Hal ini juga menjadi sebab adanya pemilihan aroma pada minyak kayu putih, minyak telon, minyak kapak, minyak rambut sampai pada minyak wangi. Dengan demikian bisa ditarik sebuah garis kesimpulan bahwa aroma mampu memengaruhi manusia secara persepsi, psikis dan perbuatan yang hendak dilakukan.
Aroma yang dimiliki bunga puspa karsa tergambarkan sangat rumit dipahami dan oleh manusia manapun belum bisa dibaui. Sungguh sebuah fiksi yang disertai penalaran yang logis. Dewi lestari tidak kelihatan mengada-ada dalam pencipataan sebuah bunga yang wujudnya hanya bisa dilihat, disentuh dan dicium aromanya oleh tokoh dalam Aroma Karsa. Itupun hanya dua manusia dengan kelebihan khusus yaitu Jati Wesi dan Tanaya Suma, anak Raras Prayagung.
“kenikmatan yang Suma rasakan semakin sensual. Wangi itu tidak hanya berhenti di penciumannya, tapi juga membelai kulitnya, bergulung di lidahnya, mengalun di telinganya, dan matanya menangkap kerlap-kerlip emas bagai dansa seribu kunang-kunang di langit malam”(hlm. 639).
Dengan penggambaran yang seperti itu reaksi tubuh macam apa yang terbentuk tak lain adalah perasaan terkuasai oleh aroma tersebut. Lalu apa yang terjadi ketika raga bukan sepenuhnya dikuasai oleh diri sendiri, maka yang dialami Suma berikutnya adalah “Suma jatuh terkulai. Erangnya memantul-mantul di dinding gua”(hlm.640)
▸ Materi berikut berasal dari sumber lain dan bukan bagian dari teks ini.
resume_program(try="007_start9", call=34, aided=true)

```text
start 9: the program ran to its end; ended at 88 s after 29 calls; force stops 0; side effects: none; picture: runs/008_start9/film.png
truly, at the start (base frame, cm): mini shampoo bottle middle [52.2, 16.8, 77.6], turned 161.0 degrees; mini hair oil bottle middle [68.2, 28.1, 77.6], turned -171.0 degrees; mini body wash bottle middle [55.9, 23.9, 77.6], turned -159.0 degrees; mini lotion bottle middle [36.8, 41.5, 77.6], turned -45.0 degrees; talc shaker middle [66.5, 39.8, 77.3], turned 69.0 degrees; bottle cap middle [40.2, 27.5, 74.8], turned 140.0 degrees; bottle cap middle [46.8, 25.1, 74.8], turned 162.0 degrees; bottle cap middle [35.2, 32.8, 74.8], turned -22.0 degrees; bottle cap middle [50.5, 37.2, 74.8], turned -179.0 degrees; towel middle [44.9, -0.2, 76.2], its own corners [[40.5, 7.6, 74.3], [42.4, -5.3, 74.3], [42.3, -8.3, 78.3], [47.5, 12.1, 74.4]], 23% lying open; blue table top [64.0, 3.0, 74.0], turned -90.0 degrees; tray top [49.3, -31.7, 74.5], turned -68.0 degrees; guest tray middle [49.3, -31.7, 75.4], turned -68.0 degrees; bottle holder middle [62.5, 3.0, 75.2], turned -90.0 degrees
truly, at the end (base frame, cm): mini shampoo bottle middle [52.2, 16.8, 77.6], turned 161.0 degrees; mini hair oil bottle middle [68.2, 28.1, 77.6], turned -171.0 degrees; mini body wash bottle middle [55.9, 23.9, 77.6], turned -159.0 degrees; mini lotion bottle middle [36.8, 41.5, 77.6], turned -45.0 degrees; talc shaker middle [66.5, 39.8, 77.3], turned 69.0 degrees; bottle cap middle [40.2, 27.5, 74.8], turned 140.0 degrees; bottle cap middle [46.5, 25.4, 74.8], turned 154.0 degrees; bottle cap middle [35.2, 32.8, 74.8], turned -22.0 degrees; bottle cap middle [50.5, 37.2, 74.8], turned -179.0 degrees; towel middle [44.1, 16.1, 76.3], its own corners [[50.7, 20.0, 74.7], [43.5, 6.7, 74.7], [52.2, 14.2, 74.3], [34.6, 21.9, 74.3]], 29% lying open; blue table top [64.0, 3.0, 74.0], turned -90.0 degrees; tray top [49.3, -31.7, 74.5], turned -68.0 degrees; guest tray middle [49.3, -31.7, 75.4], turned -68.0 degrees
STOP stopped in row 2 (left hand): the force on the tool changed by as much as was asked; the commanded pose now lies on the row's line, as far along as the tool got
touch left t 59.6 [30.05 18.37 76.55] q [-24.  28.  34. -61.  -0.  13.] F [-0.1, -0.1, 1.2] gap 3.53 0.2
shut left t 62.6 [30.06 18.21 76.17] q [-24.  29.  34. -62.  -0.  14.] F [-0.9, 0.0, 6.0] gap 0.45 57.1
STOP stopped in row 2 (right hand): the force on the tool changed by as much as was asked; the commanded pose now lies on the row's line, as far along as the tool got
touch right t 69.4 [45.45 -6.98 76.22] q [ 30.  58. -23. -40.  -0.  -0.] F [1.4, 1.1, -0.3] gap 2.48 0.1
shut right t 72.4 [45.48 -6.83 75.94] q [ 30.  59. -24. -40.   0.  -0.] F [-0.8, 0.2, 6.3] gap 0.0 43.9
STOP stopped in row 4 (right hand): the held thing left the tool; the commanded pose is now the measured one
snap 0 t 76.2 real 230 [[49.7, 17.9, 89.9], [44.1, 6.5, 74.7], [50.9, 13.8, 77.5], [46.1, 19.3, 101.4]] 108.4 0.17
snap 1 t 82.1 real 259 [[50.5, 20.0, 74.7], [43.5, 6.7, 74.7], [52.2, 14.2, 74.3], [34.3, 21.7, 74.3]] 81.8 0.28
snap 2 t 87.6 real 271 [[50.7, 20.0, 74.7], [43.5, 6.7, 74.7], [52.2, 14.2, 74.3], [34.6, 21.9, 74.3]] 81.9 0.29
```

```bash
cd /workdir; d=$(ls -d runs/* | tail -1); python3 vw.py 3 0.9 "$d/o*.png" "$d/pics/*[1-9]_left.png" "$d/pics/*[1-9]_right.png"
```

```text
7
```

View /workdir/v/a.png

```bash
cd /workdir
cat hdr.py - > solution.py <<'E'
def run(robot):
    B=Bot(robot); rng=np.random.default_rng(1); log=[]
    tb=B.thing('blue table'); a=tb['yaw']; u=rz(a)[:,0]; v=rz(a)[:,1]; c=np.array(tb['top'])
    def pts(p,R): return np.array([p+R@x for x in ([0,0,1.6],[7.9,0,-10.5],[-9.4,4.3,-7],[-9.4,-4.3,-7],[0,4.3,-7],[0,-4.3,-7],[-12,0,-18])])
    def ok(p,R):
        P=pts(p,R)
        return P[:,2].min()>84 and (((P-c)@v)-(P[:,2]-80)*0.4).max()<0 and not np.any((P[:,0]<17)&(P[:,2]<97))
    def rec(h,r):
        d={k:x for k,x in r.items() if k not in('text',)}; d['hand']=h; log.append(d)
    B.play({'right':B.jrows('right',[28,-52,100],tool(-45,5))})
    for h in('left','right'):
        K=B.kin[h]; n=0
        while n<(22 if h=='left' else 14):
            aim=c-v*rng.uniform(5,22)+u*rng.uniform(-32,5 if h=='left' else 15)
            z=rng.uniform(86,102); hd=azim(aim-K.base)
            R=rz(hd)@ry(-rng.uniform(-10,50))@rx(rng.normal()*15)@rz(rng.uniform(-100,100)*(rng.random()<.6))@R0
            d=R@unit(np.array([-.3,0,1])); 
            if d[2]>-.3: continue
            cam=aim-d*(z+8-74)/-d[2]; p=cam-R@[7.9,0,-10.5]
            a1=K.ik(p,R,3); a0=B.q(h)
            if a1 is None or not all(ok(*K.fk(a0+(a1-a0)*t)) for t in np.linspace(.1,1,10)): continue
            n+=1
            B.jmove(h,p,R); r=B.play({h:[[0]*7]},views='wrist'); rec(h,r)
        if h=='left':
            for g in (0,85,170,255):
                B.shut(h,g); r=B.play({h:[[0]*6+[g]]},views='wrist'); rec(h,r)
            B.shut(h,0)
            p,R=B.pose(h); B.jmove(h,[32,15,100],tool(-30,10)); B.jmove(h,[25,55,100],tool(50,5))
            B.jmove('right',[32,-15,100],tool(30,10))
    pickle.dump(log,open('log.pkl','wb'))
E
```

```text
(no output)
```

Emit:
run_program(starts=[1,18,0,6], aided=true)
Puspa Karsa hadir sebagai bunga yang lebih mirip mitos, karena hanya keyakinan turun temurun dari eyang Raras yang benar-benar nyata sedangkan bunganya sendiri belum tentu benar adanya. Berbekal keyakinan yang Raras miliki, ia pun membentuk sebuah tim ekspedisi Puspa Karsa. Tentulah bukan ekspedisi biasa, tak perlu kompas dan maps karena memang takkan berguna. Cukup seorang Jati Wesi atau tanaya Suma yang mencari arah dengan hidung mereka.